I’ve never played football; to think I could outplay, say, Sir David Beckham in his prime or whomever, is just complete and utter nonsense — in my current state.
Now, if I’d been playing football since I was a wee lad and I had built up that skill over the course of my life as I assume he has, maybe there is a chance I could have competed on his level. But we’ll never know because I spent my life playing video games and reading books. I’m fine with the fact that I probably have more hours in Cyberpunk 2077 than he does. (That does not matter to me in the slightest. I’m just saying there are things I can do better than a professional/world renowned football player. And not that I am the best in the world at those things, either.)
Furthermore, I think the people who will excel at those things are the people who are actually doing them, because they had an interest and it drives them. The exception would be people who injured out in school and never had a chance to go pro. So if you change their past and remove that one incident, they could have gone pro and may have gone on to set records. But those of us who never had an interest in playing? No, I do not think we would ever measure up to one who has lived and breathed the sport their whole life.

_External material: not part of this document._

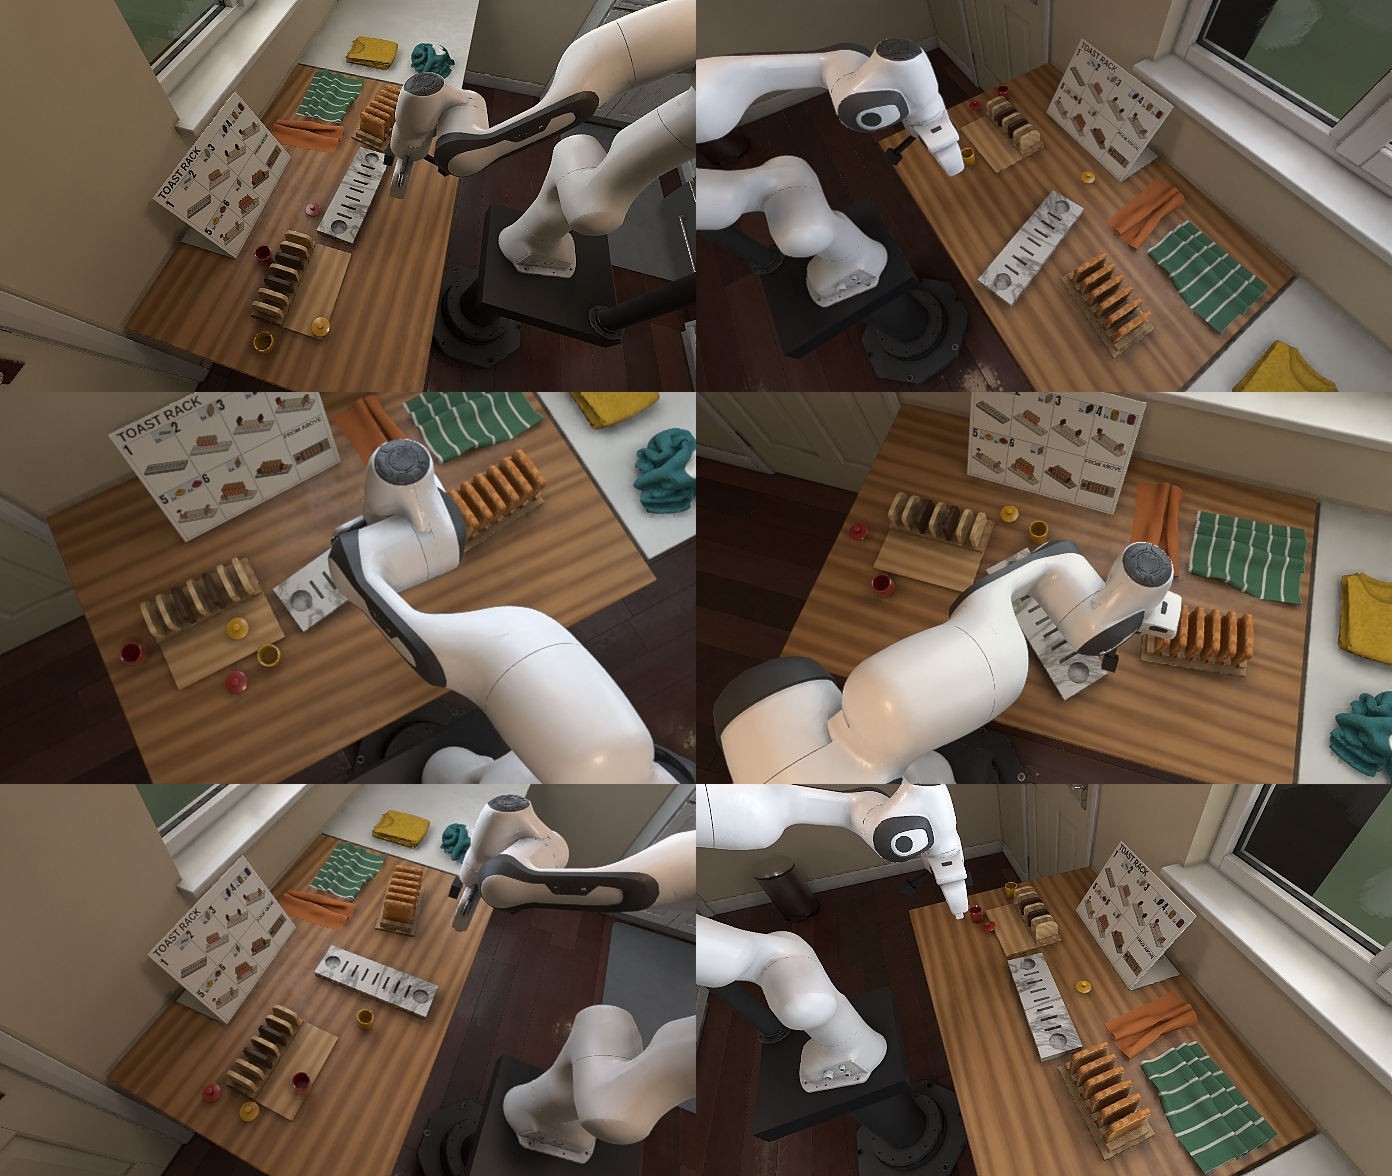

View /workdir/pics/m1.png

Nah. IMO genetics is a pre-requisite, but just one component. If you have the right body, you can be competitive if you do everything else.
BINGO!
i always wonder how the usa would fare in soccer if it actually had its top athletes playing the game. usually its the 4th or 5th tier athletes who play soccer growing up. the upper tiers either go into football, baseball, basketball, or hockey
it’s america, most just go where the $ is. wages are capped, it aint called the labor trap for nothing. you want to escape you better learn to jump or maks your misery entertaining, got go win that lottery or you’re family/community will stay poor for atleast another generation
There has been a huge uptick in interest in the sport of weightlifting because of crossfit. Hampton Morris was our first US male Olympics medalist since the 1960s, and Olivia Reeves won gold.
I think for sports like weightlifting talent is pulled away by professional sports. You could go to the Olympics, or you could go play for an NFL team.
It costs a lot of money.
That’s true about everything. How many Mozarts are out there that never picked up an instrument? My son has a world-class, heartbreaking singing voice, but he has absolutely no interest in pursuing it, even as a hobby.
How many great writers, great chefs, great runners, great artists, even great mathematicians, etc. who just weren’t interested in the subject?
Kolanaki@pawb.social 2 hours ago
I wanna smash the record for taking the most creampies in 24 hours.